Improved Quality Measures for SNPs
CMS currently requires all Medicare coordinated care plans
(which include SNPs), to report Health Plan Employer Data and
Information Set (HEDIS̉) performance measures. However, the
current set of measures does not provide performance
information on the unique issues related to the quality of care
provided by plans to SNP enrollees. CMS is collaborating with
the National Committee for Quality Assurance (NCQA) to identify
new performance measures specifically for SNPs. While they will
build upon the traditional measurement tools, we expect
that the tailored measures for SNP enrollees will reflect their
special or chronic conditions. Thus, those individuals with
AIDS should have some different measures than those with
chronic heart failure. We expect that all the measures will be
collected and reported at the individual SNP plan level,
which will enable comparison across plans.
Education and Outreach on Special Needs Plans
This Fall, CMS will implement an outreach campaign to make
States and plans more aware of the opportunity to integrate
care through SNPs. We will work closely with the National
Association of State Medicaid Directors (NASMD), The National
Governors Association (NGA), and the National Council of State
Legislatures (NCSL) to provide States with the opportunity to
learn more through discussion forums and sharing of best
practices from States with existing SNPs. Further, CMS will
encourage organizations with SNPs to work with States to
further integrate and improve care for dual-eligible
beneficiaries.
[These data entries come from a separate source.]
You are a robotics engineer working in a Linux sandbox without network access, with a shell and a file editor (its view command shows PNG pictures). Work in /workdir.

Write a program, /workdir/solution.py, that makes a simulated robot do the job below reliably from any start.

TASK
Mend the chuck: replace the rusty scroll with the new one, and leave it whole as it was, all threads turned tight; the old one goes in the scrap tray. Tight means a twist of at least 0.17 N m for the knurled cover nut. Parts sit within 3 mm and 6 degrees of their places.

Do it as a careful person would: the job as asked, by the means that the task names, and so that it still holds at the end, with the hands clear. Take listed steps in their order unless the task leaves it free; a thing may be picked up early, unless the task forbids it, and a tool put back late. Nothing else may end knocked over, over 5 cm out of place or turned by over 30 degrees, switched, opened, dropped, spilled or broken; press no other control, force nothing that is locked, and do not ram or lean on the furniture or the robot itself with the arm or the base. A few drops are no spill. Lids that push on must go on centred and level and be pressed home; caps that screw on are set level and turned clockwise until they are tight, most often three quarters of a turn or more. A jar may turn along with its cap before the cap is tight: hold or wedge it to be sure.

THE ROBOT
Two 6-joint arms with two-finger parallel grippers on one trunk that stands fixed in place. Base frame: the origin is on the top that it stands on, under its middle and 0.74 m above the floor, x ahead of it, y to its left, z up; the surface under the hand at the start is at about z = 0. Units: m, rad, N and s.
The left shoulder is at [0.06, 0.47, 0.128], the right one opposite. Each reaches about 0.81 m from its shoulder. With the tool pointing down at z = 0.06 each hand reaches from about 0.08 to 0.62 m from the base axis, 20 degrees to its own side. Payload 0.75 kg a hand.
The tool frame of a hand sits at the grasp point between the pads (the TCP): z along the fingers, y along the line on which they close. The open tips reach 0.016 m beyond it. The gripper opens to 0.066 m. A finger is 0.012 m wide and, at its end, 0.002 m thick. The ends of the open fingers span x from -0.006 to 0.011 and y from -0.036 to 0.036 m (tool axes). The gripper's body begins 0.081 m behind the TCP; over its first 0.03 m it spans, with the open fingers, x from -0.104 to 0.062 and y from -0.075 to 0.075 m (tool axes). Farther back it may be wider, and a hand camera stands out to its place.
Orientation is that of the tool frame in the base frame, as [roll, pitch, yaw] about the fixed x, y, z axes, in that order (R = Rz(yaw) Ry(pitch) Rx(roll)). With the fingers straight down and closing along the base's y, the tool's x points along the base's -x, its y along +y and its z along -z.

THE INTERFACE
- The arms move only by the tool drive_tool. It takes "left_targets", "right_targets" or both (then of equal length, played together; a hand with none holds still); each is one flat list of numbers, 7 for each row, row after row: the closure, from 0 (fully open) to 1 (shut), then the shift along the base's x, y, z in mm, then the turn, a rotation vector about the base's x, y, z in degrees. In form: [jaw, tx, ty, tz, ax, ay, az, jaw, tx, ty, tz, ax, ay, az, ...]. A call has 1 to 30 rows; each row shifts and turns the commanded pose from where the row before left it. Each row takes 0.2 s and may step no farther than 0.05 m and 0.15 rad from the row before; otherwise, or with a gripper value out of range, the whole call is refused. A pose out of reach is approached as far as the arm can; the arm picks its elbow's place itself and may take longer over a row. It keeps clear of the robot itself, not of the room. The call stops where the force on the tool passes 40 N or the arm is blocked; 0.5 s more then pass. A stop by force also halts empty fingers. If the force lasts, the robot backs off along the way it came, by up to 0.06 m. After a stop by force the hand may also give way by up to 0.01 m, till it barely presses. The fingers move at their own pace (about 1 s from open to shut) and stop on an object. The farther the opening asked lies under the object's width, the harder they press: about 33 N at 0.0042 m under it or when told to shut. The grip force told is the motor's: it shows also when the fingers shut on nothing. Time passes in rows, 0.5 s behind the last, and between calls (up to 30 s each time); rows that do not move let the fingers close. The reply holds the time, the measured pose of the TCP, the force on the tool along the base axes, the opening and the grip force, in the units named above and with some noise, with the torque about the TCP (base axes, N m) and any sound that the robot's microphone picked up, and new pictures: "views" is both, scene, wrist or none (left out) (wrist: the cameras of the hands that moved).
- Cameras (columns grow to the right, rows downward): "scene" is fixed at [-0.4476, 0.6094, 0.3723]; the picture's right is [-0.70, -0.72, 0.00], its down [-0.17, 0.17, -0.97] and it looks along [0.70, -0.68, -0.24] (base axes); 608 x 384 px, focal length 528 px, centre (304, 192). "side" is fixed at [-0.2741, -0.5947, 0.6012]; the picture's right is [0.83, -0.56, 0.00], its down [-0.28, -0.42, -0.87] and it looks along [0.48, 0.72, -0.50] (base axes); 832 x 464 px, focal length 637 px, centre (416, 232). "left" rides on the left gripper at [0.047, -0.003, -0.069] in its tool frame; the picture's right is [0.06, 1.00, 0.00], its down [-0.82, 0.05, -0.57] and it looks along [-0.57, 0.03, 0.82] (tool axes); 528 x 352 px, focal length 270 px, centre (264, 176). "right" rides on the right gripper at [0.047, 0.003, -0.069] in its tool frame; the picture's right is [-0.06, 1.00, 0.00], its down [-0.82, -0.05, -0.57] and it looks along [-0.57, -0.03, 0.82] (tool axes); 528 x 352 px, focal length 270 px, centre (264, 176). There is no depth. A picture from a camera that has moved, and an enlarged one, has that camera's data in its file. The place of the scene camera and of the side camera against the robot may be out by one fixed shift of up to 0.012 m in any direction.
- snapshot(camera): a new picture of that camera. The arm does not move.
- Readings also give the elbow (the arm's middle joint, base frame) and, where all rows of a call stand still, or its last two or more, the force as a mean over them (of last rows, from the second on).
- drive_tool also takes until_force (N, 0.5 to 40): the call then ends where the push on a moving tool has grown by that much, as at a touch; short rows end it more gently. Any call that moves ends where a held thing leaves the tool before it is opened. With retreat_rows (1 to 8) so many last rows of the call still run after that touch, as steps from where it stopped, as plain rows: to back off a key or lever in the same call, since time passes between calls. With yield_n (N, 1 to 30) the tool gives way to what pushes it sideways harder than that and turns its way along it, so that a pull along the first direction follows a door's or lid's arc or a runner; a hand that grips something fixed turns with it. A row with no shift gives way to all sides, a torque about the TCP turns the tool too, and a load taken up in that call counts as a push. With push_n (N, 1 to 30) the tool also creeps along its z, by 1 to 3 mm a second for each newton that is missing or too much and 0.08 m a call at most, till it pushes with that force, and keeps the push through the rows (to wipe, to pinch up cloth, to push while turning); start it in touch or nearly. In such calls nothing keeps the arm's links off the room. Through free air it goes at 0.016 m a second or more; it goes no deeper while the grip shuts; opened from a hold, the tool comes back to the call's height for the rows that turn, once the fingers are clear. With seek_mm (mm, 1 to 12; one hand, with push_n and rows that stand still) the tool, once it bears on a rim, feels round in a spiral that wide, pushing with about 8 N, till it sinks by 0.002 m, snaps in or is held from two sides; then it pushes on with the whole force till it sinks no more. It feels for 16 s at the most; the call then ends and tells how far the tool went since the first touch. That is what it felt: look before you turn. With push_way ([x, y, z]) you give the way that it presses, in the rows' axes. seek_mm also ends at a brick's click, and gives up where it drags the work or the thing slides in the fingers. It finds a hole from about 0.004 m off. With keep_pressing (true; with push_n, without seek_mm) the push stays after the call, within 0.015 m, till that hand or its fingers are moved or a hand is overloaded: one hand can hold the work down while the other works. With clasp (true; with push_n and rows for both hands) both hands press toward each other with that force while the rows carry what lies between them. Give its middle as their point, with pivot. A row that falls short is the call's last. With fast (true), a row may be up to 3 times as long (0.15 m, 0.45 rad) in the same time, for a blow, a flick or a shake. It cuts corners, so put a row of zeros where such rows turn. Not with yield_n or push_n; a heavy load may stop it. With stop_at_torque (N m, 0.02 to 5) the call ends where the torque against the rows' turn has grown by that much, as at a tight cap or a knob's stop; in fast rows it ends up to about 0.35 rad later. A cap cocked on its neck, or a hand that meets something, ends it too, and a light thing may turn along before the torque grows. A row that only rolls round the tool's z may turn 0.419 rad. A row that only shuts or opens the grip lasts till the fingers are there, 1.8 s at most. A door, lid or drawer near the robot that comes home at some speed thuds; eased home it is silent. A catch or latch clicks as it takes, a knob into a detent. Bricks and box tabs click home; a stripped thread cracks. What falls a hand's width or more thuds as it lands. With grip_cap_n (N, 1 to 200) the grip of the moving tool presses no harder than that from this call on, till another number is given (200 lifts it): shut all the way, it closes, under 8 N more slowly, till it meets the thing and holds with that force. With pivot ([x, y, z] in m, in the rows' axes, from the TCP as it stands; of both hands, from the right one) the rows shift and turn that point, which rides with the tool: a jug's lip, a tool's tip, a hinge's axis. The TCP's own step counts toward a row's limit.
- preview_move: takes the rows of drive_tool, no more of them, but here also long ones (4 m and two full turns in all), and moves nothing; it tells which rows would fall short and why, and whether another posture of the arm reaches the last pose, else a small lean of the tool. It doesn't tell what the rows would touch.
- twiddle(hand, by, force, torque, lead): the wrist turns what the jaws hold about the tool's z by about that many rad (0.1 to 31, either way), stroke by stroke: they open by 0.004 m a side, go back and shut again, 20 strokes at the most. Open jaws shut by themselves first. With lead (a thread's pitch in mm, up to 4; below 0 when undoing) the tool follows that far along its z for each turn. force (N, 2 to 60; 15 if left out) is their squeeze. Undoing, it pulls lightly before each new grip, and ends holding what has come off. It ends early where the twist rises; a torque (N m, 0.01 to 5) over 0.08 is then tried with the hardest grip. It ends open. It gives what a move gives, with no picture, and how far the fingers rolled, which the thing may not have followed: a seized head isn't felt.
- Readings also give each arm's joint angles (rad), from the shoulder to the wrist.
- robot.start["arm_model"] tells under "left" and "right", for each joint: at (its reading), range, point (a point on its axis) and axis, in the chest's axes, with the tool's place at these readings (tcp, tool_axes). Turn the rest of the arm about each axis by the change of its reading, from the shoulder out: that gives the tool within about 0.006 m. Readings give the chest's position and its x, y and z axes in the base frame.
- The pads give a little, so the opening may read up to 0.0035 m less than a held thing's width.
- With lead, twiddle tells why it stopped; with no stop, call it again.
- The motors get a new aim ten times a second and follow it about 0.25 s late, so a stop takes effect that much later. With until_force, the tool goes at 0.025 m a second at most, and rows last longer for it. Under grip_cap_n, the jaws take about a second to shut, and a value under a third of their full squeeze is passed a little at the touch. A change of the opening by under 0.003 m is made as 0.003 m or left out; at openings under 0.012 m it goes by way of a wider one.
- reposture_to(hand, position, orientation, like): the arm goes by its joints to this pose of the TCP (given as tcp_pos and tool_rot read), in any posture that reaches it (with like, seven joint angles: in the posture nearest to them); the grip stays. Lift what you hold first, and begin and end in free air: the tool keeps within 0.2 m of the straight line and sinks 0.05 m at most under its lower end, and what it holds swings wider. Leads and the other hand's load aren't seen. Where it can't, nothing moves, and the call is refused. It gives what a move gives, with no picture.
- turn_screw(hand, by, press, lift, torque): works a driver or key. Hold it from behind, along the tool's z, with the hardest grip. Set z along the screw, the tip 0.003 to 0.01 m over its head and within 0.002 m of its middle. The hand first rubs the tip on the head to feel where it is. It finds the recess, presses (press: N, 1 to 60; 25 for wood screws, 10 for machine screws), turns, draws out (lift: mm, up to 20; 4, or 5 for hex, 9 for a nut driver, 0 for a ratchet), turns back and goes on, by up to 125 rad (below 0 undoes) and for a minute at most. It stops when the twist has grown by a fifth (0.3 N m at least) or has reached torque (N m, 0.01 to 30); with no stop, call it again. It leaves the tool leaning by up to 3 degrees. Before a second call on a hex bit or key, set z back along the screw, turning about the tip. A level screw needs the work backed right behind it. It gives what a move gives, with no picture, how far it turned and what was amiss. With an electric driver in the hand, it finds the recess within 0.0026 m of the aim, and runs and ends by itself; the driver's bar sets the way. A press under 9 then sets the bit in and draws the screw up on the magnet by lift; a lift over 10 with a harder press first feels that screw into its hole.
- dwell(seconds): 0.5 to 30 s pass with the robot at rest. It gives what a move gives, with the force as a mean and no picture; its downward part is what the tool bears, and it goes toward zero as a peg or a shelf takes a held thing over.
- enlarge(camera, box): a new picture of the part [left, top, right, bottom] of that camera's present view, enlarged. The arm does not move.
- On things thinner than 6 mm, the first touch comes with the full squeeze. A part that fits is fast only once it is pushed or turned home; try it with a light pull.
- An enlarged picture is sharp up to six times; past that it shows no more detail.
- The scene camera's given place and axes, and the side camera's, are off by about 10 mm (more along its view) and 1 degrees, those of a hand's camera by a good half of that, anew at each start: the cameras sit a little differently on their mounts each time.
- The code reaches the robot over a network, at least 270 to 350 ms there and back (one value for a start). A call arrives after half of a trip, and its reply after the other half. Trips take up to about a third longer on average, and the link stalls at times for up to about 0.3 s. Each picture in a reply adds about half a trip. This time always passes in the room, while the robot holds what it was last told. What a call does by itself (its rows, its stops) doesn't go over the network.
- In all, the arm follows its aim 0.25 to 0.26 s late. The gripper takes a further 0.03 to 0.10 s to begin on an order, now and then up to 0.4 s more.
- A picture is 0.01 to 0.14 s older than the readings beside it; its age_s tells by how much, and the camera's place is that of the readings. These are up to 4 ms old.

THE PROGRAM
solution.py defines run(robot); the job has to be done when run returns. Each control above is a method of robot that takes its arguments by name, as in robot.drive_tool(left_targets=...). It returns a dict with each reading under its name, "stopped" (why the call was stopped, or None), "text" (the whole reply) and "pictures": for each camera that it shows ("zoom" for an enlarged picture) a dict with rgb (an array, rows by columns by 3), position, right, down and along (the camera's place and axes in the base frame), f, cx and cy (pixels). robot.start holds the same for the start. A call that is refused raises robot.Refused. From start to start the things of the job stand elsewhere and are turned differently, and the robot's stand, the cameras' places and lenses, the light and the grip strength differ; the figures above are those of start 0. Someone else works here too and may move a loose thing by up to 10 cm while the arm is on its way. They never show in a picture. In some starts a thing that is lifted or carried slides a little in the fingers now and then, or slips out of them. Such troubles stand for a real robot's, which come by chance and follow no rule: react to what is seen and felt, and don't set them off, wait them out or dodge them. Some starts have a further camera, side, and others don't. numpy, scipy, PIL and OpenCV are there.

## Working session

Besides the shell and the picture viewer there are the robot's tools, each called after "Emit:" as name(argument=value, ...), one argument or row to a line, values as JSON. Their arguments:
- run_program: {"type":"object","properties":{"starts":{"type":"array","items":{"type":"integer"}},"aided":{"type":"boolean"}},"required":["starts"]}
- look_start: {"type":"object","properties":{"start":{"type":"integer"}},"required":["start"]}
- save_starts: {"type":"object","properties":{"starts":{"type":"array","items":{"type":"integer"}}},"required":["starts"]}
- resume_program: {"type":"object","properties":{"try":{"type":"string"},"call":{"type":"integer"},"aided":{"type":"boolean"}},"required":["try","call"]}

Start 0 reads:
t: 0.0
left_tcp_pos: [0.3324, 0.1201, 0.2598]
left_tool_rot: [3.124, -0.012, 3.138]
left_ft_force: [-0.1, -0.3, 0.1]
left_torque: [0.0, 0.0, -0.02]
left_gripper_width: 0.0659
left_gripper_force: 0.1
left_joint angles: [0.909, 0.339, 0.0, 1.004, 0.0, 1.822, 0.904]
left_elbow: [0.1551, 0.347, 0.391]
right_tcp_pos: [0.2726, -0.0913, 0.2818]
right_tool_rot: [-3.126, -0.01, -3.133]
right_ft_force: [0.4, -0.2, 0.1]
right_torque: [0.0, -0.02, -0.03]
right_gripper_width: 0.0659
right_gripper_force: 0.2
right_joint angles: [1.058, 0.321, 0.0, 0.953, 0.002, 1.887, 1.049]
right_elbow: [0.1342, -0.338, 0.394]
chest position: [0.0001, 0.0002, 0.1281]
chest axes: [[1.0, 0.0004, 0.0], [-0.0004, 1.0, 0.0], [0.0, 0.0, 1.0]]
In addition, we will provide our partners with
ongoing guidance and supporting material for reaching their
audiences.
CMS will also conduct outreach to beneficiaries to educate them
about the opportunity to receive integrated care through SNPs.
We will work collaboratively with our national and community-
based partners, including various networks representing non-
English speaking constituencies within Asian-American,
Hispanic, and African-American communities as well as
faith-based community organizations. This effort will be
national in scope but executed primarily locally. Clear and
consistent messages will be delivered through various channels
directly to beneficiaries. We will monitor our success in
achieving our campaign objectives by maintaining regular
communications with external stakeholder groups and grassroots
partners.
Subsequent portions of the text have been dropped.